ISLAMABAD: On the eve of International Day Against Death Penalty, the PPP has called for abolishing the death penalty in Pakistan.
“Until the death penalty is abolished as a result of a larger public debate on the efficacy of death penalty in deterring crime the victims be given right to proper defence and protected against torture for extracting confession,” said a statement issued by former Senator Farhatullah Babar, who is the president of the PPP’s human rights cell.
“The number of crimes carrying the death penalty must be drastically decreased from the present 33 and juveniles and mentally challenged persons be spared from execution. Legal and consular services to migrant Pakistani workers be ensured and the procedure for mercy petitions against executions streamlined.”
Mr Babar said studies had showed that Pakistan executed only the poorest and the most marginalised whose fair trial rights were often violated and convicts were tortured in the broken criminal justice system. He said some time back two brothers accused of murder were acquitted by the Supreme Court after years on death row but only after they had been hanged.

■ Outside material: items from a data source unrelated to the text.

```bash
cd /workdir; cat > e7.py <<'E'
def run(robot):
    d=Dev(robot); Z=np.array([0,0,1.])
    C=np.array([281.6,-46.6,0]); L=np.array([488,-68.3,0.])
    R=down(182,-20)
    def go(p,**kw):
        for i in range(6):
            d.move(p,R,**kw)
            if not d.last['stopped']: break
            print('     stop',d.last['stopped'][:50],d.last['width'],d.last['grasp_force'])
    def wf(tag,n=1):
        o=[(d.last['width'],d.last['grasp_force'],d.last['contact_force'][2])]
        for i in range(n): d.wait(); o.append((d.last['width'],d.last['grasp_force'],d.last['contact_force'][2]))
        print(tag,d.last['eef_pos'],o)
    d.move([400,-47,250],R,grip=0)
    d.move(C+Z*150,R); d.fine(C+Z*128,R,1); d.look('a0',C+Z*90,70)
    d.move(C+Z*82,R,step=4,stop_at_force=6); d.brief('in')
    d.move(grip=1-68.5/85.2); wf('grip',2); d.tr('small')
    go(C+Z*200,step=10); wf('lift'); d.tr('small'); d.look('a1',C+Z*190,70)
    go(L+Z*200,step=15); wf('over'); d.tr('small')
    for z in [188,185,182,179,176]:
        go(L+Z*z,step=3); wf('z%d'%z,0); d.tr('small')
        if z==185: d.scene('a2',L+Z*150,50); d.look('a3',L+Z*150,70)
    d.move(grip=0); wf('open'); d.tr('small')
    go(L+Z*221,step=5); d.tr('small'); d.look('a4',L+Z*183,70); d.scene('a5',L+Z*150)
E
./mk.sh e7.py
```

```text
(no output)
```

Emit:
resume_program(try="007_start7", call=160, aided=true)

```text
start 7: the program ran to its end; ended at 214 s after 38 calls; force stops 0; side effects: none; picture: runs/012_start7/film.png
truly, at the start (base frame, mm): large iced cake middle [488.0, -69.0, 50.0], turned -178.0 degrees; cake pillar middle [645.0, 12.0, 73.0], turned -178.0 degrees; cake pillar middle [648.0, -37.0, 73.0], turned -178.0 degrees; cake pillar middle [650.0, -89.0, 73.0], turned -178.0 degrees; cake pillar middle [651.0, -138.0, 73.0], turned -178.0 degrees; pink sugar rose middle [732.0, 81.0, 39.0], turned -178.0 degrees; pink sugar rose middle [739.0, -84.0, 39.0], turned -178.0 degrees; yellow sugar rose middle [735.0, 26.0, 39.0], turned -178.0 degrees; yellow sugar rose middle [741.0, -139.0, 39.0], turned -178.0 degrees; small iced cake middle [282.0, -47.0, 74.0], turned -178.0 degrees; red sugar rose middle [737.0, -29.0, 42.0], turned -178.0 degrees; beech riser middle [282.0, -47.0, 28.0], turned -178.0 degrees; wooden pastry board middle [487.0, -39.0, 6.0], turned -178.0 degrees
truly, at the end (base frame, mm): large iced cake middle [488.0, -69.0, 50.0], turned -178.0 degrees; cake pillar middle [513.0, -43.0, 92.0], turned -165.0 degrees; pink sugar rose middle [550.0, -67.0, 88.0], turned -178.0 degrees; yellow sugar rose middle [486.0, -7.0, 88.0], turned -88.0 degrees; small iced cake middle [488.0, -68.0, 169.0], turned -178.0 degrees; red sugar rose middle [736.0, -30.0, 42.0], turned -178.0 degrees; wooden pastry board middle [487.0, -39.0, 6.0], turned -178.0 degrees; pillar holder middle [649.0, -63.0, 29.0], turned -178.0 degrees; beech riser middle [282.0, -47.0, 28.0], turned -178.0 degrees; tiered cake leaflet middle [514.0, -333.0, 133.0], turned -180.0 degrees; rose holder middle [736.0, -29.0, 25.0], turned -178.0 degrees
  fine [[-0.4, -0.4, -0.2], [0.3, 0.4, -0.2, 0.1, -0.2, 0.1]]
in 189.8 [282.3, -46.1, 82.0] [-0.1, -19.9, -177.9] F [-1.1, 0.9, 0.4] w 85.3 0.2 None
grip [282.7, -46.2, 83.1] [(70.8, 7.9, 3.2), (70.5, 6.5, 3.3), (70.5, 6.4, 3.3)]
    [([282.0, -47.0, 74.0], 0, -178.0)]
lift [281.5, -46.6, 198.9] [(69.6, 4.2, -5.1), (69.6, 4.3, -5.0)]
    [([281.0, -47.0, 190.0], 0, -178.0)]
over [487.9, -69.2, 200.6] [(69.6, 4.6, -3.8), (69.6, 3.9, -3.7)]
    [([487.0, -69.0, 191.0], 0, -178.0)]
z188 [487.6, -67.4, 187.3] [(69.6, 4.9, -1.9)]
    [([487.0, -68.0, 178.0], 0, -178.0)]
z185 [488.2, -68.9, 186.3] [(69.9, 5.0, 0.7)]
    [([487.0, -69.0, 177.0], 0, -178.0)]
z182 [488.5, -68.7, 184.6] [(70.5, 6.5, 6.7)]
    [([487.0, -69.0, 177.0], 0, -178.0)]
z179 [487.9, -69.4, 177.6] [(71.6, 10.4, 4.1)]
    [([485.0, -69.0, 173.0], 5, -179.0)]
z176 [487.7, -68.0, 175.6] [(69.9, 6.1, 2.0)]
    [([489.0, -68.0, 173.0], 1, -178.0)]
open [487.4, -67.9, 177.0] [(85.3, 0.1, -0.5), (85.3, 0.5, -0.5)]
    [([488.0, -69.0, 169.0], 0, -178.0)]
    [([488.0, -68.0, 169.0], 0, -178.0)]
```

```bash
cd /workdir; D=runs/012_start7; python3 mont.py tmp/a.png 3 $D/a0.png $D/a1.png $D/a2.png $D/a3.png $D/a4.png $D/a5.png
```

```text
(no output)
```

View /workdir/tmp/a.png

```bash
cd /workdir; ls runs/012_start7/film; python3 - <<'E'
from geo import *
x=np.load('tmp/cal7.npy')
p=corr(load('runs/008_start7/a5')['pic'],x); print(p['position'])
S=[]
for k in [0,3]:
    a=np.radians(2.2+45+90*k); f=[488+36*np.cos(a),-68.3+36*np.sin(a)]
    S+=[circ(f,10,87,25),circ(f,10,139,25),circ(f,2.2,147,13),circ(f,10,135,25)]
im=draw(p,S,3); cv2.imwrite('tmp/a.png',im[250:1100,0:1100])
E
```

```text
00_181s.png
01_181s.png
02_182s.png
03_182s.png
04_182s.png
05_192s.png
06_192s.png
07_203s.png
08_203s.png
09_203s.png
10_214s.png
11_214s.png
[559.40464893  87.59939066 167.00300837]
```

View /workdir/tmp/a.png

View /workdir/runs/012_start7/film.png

“It is shameful that in such a broken criminal justice system the Senate committee recently passed a private member bill calling for public hangings,” he said and called for immediate withdrawal of the proposed amendment.
He said after the APS massacre in December 2014, there was a public outcry to hang the terrorists. However, over 85 per cent of the executions carried out thereafter were for ordinary crimes and not related to terrorism.
He said the number of states abolishing the death penalty had increased and more and more Muslim countries had placed moratorium on executions. However, in Pakistan the number of crimes carrying the death penalty has progressively increased.
The former Senator said as murder was punishable with death or life imprisonment, a measure of arbitrariness in giving death penalty was unavoidable. The Supreme Court had held that death was usual punishment. There were also court judgements calling for ‘justice with mercy’ and that reasons must be recorded why a judge, he said.
He said the Quran stressed mercy and forgiveness. The Quranic injunction ‘in just retribution there is life for you’ (2:179) was a subtle suggestion that ‘Qisas’ (retribution) was not revenge but protection of life. The Quran emphasised life, not revenge, he said.
“Death penalty was irreversible, had doubtful deterrence value and militated against the poor. The fact that a large number of convictions were set aside on appeal showed that the death penalty resulted in appalling miscarriage of justice,” he said.